Researchers have widely addressed the impacts of population growth on urban sprawl. El Garouani et al. [10] highlighted the acceleration rate of population growth that has generated a large urban sprawl of Fez city in Morocco. Hegazy and Kaloop [18] argued how Mansoura and Talkha cities in Daqahlia governorate in Egypt are expanding rapidly with varying growth rates and patterns, whereas Belal and Moghanm [7] showed the case of urban expansion that causes loss of productive agricultural lands in Tanta and Quttour districts in Egypt. Finally, measuring the LULC change is necessary for future urban planning at local and global level reported Singh and Singh [34].
This study analyzes the urban sprawl of Soran district in the past two decades and shows how various features have affected the spatial pattern of this urban sprawl.
2.2 Data used
Digital image processing of ETM+ in the 1998 (spatial resolution 30 m), TM acquired in the 2008 (30 m), and LOL in the 2018 (30 m) were treated by ENVI 5.3 and ARCGIS 10.3 software. The images were used to explore the land use/land cover change and to estimate physical extent of urban area of Soran district for three-time series during the same season. Table 1 shows the information related to the satellite images used in this study.
Three scenes during the dry season of Landsat imagery 30 m resolution were downloaded from Earth Explorer (USGS) [42]. The dry season provides a better view of the surface although distinguishing wetlands from other types of vegetation. The obtained images were clipped with Soran municipality boundaries. The land cover types found in the area included build-up areas, barren land, cultivated land and riparian zone.
The scenes were selected to be geometrically corrected and calibrated. The data of ground truth were adapted for each single classifier produced by its spectral signatures for producing series of classification maps.
2.3 Classification system
A modified version of the Anderson LULC classification system [4] was used in this study. Classification scheme and detailed descriptions are given in Table 2. A MLC, which is a supervised classification system and is the most popularly used algorithm in image classification [17, 19], was applied for LULC mapping from the three images.

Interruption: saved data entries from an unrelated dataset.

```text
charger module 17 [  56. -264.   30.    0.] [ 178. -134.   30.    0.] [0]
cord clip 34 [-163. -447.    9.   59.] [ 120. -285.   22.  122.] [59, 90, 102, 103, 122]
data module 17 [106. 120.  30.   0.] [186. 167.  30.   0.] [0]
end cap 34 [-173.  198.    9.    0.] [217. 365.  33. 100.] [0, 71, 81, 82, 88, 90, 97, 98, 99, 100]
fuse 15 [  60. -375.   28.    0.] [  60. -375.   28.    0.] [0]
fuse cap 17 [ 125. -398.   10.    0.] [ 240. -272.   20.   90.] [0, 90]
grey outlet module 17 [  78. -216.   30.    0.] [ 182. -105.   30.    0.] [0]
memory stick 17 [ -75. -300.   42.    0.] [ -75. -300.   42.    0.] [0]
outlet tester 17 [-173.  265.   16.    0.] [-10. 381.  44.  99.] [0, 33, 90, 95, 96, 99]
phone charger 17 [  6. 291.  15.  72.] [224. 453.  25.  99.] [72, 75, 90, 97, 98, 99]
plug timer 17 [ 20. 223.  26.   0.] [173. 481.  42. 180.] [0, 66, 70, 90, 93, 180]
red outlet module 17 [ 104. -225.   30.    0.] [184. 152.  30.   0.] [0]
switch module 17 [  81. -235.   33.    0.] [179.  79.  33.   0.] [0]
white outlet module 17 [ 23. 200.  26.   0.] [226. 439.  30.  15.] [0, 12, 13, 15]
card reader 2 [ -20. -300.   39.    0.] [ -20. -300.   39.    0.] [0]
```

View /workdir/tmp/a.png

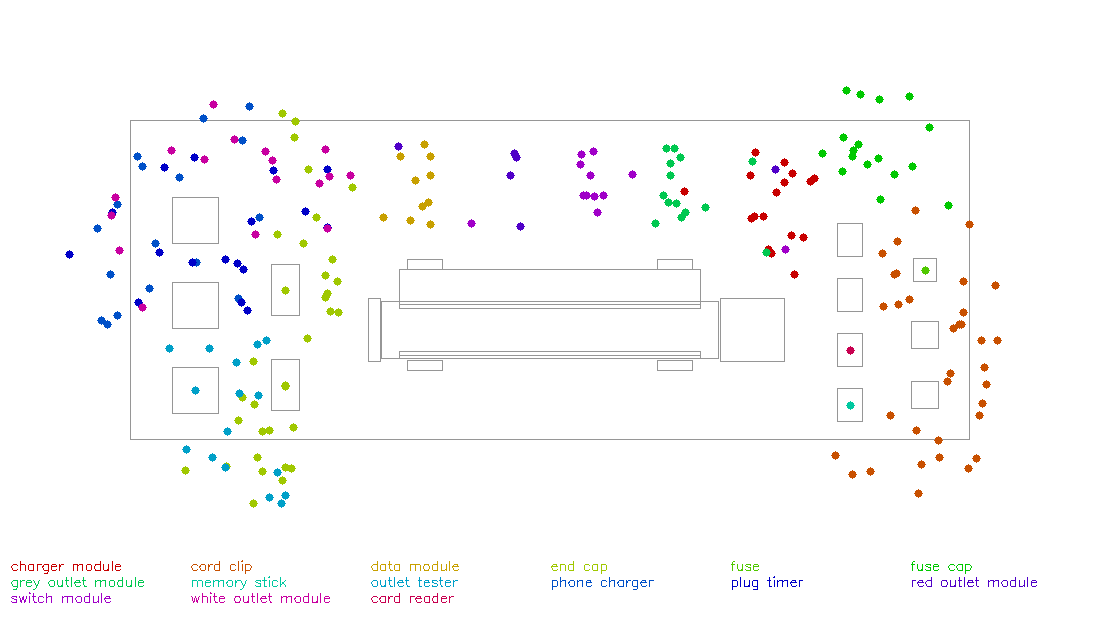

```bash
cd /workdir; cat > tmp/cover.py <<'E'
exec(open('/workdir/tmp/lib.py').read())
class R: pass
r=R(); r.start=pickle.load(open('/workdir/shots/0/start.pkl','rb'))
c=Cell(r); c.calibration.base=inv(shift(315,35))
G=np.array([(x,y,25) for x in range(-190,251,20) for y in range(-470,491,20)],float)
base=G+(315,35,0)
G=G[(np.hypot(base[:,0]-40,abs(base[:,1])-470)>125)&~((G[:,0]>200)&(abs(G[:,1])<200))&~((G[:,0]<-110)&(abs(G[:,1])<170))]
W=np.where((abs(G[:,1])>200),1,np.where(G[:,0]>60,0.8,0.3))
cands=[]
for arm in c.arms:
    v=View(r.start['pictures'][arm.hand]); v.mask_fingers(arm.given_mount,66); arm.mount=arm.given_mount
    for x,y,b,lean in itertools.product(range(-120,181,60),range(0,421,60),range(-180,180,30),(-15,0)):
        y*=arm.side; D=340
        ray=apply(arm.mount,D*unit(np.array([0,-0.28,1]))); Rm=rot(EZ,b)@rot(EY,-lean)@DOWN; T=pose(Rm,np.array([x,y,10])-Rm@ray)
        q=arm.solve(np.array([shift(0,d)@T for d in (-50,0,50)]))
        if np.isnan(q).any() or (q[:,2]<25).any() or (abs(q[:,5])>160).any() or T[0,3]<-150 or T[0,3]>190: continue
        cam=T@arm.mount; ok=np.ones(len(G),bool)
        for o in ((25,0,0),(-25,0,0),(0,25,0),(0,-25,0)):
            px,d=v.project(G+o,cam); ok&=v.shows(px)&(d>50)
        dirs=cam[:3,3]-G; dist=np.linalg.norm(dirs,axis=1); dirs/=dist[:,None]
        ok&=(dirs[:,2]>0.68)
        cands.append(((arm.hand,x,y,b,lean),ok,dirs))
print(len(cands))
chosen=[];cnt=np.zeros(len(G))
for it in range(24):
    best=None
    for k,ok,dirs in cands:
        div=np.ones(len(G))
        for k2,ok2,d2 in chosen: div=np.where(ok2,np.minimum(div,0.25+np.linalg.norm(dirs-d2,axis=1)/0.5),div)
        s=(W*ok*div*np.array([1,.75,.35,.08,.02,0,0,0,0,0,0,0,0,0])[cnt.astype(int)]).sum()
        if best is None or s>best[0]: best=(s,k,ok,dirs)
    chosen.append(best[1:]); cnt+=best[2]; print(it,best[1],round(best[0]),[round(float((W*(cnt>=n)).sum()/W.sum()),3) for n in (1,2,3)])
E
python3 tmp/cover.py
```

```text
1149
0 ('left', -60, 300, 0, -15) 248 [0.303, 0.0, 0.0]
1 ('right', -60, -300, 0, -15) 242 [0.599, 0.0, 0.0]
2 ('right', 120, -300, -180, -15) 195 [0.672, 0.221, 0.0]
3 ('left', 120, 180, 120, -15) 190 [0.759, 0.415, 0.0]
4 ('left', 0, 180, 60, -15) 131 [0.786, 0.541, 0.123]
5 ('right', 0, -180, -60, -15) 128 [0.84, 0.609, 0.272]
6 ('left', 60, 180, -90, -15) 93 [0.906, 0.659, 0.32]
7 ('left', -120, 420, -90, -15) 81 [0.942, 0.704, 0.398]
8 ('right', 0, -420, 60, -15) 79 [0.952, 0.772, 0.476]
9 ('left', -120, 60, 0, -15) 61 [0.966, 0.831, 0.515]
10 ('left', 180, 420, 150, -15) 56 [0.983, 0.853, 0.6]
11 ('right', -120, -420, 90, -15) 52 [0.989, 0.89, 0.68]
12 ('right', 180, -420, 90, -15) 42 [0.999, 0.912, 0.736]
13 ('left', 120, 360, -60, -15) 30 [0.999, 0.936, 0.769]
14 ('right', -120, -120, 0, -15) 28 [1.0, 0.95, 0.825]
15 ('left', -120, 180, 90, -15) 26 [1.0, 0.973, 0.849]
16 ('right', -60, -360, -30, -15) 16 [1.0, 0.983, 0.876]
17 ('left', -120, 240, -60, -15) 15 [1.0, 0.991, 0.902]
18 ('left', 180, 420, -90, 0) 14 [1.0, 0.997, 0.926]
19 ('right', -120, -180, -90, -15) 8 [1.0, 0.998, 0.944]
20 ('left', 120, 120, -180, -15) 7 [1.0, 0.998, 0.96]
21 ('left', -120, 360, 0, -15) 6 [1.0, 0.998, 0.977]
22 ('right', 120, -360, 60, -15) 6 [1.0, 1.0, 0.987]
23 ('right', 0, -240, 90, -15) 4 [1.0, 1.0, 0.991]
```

Six bands except thermal bands for Landsat 5, 7 and 8 were used as input for maximum likelihood classification system. A total of two hundred and forty sampling points, sixty sampling points for each class in the city of Soran district, were collected to compare the uses of existing situation of satellite images. Training sites were carefully selected using high resolution from images; worldview 2 image (50 cm) to compare image Landsat 5 TM 2008 and Pleiades (50 cm) to compare it with 2018 OLI satellite image, whereas for Landsat image 7 ETM+1998 an expert knowledge of the study was gained from the Municipality Department of Soran district. Thus, these images were used as base maps to maximize the accuracy of classification in the images.
Concerning the accuracy assessment, a confusion matrix, which is a table that shows correspondence between the result of a classification and a reference image, was used as the quantitative method of characterizing image classification accuracy. Pixel values were extracted from reference points, created an error matrix, calculated the overall percent accuracy, and the user’s and producer’s accuracies [26].
Soran district was divided into four zones from the central pixel based on spatial directions. The spatial directions approach is carried out according to known geographical trends, either four or eight. Four directions (instead of eight) were selected in this approach to quantitatively and spatially obtain additional details about the studied case for a realistic evaluation that would support planners and decision makers in Soran district create sustainable plans for the future [2].
3 Result visualization
3.1 Classification accuracy assessment
Tables 3, 4, 5 show the accuracy assessment with overall accuracy, producer’s accuracy, user’s accuracy, and Kappa coefficient for the classified maps for 1998, 2008, and 2018 [26]. Moreover, the overall classification accuracies for 1998, 2008 and 2018 are 74%, 86% and 88%, respectively. The Kappa coefficient for 1998, 2008 and 2018 images is 0.65, 0.81 and 0.84, respectively.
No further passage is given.